In the circumstances it was the correct call, but Hamilton suggested afterwards that better communication from the team could have allowed him to manage his first and second-stint tyres to the end of the race, which could have given him a chance of holding off teammate Bottas late in the race.

The Briton also queried early in his second stint why the team didn’t give him a set of hard tyres if it intended for him to make only a single stop, but the pit wall replied it had no data on the white-striped tyre, having not run them during practice given the medium and soft compounds were expected to be able to handle the race comfortably.

Ricciardo gambles on medium, wins big
Daniel Ricciardo was among the most disappointed drivers on the grid after qualifying, having been eliminated 16th in his uncompetitive Renault. But he was one of the most significant movers in the race, thanks in part to his decision to start the grand prix to start on the more durable medium tyre rather than the soft compound favoured by all but five others.
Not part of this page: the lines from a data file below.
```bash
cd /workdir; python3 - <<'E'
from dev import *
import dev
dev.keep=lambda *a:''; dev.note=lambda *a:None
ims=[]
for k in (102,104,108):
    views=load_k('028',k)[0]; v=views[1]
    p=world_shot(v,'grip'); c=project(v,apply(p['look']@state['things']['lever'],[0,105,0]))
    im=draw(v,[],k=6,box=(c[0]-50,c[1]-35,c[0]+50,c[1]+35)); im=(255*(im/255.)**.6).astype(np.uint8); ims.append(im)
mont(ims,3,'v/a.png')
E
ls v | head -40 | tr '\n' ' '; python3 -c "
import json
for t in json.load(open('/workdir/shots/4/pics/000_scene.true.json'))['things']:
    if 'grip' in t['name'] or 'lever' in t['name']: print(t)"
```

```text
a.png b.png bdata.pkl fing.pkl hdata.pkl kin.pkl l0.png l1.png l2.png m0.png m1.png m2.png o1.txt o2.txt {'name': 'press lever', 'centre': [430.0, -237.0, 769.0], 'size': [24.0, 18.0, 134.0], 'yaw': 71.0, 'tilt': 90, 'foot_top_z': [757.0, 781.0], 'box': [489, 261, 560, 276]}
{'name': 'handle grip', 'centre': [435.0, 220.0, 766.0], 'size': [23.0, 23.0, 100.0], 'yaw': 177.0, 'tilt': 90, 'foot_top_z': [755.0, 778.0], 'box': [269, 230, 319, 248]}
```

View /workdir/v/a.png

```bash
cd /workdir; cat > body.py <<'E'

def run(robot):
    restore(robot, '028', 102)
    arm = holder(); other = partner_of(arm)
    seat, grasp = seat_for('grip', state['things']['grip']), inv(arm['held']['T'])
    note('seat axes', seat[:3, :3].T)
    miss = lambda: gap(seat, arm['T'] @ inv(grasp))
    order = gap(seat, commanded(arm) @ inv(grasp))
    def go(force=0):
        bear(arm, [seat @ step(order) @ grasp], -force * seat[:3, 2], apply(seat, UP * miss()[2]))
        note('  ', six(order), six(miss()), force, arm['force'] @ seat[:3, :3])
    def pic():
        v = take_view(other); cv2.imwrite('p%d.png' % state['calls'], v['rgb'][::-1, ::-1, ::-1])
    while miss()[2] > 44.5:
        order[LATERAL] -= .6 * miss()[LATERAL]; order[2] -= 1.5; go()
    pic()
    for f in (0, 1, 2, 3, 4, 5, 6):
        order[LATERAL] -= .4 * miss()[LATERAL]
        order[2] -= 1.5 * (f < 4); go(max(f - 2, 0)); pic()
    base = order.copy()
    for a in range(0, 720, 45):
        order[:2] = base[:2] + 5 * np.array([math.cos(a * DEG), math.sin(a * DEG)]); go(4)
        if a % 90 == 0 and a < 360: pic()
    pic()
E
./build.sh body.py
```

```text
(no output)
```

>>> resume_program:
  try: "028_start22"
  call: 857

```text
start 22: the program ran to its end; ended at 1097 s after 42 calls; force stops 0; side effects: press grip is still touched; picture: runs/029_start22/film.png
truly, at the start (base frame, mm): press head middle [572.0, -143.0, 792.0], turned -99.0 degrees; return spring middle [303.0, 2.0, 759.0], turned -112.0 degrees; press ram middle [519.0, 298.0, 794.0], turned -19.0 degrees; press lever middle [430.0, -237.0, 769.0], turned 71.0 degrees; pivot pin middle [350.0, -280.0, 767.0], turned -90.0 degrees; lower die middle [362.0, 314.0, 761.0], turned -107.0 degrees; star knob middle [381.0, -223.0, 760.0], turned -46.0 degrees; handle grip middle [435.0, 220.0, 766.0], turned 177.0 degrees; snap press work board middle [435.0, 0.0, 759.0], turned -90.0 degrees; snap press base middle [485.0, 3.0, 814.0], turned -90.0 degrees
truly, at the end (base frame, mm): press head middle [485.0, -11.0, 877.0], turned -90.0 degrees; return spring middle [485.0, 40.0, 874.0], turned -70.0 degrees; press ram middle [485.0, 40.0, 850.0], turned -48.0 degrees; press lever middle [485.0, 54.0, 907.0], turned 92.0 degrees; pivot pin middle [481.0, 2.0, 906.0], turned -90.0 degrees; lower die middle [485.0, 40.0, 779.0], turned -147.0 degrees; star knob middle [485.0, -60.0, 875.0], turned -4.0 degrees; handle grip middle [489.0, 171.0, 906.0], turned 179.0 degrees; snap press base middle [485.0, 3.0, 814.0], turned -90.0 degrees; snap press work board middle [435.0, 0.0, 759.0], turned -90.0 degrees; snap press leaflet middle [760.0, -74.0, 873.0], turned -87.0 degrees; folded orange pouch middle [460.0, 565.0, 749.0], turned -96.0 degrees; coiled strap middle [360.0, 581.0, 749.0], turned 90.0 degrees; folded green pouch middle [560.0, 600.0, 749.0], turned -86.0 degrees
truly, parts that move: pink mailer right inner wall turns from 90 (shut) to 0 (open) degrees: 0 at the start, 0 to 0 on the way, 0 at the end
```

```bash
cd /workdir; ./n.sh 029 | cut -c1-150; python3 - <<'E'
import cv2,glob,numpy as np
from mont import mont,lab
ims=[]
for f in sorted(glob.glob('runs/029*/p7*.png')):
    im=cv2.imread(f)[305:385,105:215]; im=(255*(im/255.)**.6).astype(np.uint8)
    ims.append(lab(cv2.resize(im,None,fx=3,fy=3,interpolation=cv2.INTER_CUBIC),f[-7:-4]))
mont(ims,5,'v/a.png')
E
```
The medium dealt better with the warmer weather under the weight of full tanks and allowed him to make rapid progress, a problem with the rear of the car having been rectified after qualifying. Despite making no places on the first lap, he moved up to 10th on lap seven and was fifth when he made his stop on lap 29, falling to 11th. From there he was able to race to the end on the quicker oft compound while he rivals dealt with their expiring mediums.

His way was eased by Nico Hulkenberg letting him past on alp 44 to assault Lance Stroll, who he relieved of eighth place almost immediately on his way to seventh at the flag, which became sixth after Charles Leclerc had 15 seconds added to his race time.

How many stops?
The midfield was as finely balanced between one and two stops as the frontrunners, albeit with more opting for a single stop to avoid the risk of getting in traffic twice at the hard-to-pass circuit.

Sergio Perez showed a two-stop race was viable, albeit with the assistance of Lando Norris’s damaged McLaren making a gap for him to make his second top into without losing more than a place. The Mexican stopped on lap 19, the same window as his one-stopping rivals, but a late change to new softs on lap 41 allowed him to move from a pre-stop 10th to a post-stop eighth — at least had he not crashed with Pierre Gasly on the final lap. Happily a bizarre misfire of the chequered flag system meant that final lap didn’t count, restoring him to ninth place behind the Frenchman.